No vídeo da revisão, dá pra ver e ouvir a interferência do observador do VAR, Periclés Bassols, escalado por ele mesmo para este jogo, como pode ser observado na escala da arbitragem. Entre os segundos 30 e 40 do áudio, Péricles interfere diretamente na revisão orientando sobre o que deveria ser seguido pela equipe.

"É conduta violenta e pode ser revisada em qualquer momento; É mão fechada no queixo, chama é expulsão;" – diz a voz de Péricles ao fundo do áudio.

Não vou discutir a lisura do resultado em campo e do mérito das equipes e sim, mais uma vez e pela milésima em que procedimentos e protocolos são usados em determinadas situações e em outras não.

O Observador VAR *não pode e não deve se manifestar sobre lances*. Não opina, não tipifica conduta, não orienta decisão. Sua função é estrutural, logística e de controle do processo, nunca técnica durante o jogo. Qualquer fala ou gesto interfere na comunicação, constrange a equipe e compromete a integridade da Sala VOR.

Essas diretrizes constavam de forma expressa nos documentos originais do VAR e foram *retiradas há mais de quatro anos*, no período do “soberbo”, e jamais restabelecidas. O resultado é previsível: papel difuso, limite frouxo e interferência normalizada.

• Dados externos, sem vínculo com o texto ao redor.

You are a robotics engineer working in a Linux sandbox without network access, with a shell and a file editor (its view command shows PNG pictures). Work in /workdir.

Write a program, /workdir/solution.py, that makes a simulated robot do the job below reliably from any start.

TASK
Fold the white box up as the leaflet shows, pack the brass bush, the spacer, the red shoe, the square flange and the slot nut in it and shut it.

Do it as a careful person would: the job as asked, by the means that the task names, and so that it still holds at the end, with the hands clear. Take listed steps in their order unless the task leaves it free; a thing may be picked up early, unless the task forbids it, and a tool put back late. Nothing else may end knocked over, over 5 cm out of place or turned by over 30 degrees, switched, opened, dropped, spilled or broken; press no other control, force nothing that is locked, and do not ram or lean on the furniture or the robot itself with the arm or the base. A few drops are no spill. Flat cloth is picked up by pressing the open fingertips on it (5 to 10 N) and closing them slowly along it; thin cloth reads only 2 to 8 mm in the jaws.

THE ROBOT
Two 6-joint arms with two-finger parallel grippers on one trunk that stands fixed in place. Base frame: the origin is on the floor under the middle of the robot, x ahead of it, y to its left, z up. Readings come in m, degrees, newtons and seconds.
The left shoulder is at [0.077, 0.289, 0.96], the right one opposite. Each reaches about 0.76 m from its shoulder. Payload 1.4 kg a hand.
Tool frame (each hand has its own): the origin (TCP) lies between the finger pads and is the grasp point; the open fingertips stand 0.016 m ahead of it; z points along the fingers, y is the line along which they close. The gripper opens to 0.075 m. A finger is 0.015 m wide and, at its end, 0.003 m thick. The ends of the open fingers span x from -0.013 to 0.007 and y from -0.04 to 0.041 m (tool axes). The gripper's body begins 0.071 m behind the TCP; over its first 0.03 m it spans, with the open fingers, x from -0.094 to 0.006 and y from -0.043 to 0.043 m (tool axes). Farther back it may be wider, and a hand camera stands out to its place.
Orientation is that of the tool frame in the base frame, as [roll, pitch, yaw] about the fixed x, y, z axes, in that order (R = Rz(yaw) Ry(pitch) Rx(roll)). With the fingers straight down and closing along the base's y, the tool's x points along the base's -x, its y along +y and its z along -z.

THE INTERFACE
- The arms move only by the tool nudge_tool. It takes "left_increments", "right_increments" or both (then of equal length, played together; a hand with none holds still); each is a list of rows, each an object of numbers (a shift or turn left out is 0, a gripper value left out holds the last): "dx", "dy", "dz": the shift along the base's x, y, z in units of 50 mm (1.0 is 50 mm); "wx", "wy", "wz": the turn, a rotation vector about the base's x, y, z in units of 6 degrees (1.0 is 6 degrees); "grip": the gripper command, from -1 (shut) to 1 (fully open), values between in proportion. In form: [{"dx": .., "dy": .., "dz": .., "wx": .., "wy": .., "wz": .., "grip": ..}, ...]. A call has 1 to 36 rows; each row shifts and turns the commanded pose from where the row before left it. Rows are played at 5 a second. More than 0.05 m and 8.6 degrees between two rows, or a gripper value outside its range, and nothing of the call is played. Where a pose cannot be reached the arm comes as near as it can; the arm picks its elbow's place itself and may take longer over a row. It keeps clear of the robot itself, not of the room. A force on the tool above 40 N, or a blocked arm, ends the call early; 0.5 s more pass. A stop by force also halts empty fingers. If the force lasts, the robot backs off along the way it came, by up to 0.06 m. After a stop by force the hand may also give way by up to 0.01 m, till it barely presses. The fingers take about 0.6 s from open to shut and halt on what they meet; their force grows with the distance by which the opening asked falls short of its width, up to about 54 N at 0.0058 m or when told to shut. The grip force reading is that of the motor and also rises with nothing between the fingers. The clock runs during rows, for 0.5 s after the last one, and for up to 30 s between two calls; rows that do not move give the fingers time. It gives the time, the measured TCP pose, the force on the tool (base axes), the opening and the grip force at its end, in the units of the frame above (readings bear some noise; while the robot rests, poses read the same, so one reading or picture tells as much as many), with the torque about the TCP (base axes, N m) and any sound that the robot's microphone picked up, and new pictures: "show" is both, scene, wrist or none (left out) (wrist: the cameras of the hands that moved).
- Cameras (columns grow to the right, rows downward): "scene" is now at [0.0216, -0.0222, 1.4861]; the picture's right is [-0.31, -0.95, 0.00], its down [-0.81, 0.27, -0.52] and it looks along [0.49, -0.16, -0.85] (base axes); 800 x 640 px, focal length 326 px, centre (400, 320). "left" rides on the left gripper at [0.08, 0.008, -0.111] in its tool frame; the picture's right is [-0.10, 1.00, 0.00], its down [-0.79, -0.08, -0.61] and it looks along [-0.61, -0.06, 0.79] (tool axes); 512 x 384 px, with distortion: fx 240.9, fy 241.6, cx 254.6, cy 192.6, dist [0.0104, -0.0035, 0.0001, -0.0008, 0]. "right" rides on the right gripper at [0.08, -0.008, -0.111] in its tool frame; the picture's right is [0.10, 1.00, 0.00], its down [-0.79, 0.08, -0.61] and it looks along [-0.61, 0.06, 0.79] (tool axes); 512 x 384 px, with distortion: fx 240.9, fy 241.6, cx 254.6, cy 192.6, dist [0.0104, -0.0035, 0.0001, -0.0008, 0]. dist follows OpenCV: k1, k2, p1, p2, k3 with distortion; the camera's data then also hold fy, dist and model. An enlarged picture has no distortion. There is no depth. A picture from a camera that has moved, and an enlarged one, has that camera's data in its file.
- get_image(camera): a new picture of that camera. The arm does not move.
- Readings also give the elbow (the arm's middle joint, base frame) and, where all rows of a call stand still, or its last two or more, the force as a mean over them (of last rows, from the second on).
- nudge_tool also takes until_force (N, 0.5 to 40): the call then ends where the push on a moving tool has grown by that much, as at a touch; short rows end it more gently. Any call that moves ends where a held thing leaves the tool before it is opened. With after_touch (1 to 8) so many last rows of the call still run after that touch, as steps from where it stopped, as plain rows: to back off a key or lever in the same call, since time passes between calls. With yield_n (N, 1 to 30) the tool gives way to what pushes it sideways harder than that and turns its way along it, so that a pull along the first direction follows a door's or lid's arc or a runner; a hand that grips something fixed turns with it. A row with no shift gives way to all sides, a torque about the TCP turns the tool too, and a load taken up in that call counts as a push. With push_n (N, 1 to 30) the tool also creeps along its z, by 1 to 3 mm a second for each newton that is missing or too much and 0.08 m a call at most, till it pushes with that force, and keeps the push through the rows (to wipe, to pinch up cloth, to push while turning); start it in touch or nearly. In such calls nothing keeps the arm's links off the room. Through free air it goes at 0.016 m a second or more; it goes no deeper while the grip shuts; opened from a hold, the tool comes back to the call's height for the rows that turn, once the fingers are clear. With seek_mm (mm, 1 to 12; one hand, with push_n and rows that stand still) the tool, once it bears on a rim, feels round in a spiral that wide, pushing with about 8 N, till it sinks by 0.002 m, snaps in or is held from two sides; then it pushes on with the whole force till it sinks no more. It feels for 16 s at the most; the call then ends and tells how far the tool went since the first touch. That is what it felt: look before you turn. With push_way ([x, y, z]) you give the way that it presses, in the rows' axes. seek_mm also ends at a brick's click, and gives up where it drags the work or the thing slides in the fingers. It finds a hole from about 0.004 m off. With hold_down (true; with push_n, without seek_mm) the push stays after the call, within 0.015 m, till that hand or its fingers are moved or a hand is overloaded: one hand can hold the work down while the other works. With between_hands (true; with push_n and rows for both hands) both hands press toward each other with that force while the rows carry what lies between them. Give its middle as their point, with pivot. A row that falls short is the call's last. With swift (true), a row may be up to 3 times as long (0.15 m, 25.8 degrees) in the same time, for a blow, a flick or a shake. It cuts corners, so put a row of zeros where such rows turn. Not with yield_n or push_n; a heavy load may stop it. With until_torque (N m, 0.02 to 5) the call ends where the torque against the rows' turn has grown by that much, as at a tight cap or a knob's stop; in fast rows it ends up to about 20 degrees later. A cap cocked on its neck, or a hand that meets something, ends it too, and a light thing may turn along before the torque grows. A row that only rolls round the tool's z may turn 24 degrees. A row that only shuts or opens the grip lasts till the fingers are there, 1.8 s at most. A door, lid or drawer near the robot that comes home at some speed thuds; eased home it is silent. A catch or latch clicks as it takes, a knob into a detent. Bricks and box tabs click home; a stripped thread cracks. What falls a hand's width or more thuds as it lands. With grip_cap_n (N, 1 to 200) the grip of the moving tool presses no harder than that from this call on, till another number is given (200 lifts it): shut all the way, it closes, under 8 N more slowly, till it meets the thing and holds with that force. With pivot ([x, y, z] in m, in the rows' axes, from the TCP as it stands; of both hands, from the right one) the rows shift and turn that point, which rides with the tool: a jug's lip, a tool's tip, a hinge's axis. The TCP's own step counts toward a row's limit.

O ponto central, além da auto escalas dos membros da comissão é a *interferência*.

O presidente da Comissão de Arbitragem, Rodrigo Cintra, se autoescalou como inspetor - fato inédito. Mais grave: o chefe do VAR, na função de *Observador VAR*, ocupa posição à frente da tela e se manifesta durante o processo. Isso não é detalhe. É violação direta do protocolo.

Pelo apurado, o árbitro de vídeo (Rodolpho Toski Marques) e sua equipe, supostamente, decidiram rever o lance, após interferência do observador e chefe na hierarquia da arbitragem, que segundo o protocolo, não deve agir no trabalho de análise da equipe técnica e aqui que quero, mais uma vez, dizer o quanto é perigoso termos membros de comissões de arbitragem atuando nessas funções.

Escala completa da partida - Fonte: CBF

O que chama atenção e a facilidade de Péricles Bassols se manter no poder. Quando ainda árbitro, teria intermediado as negociações do contrato de patrocínio entre a Topper e a FERJ. Por divergência no valor que teria a receber pela intermediação, bateu de frente com o chefe dos e deixou o estado indo arbitrar em Pernambuco.

Na ocasião, membros da arbitragem carioca suspeitavam que o ex-árbitro vazava informações e o Blog teve acesso a alguns desses áudios onde Bassols revela detalhes da sua ida para o futebol pernambucano e critica os dirigentes carioca, revela bastidores e diz que quase tiraram ele do quadro da FIFA por não fazer a famosa leitura de jogo que Jorge Rabello queria.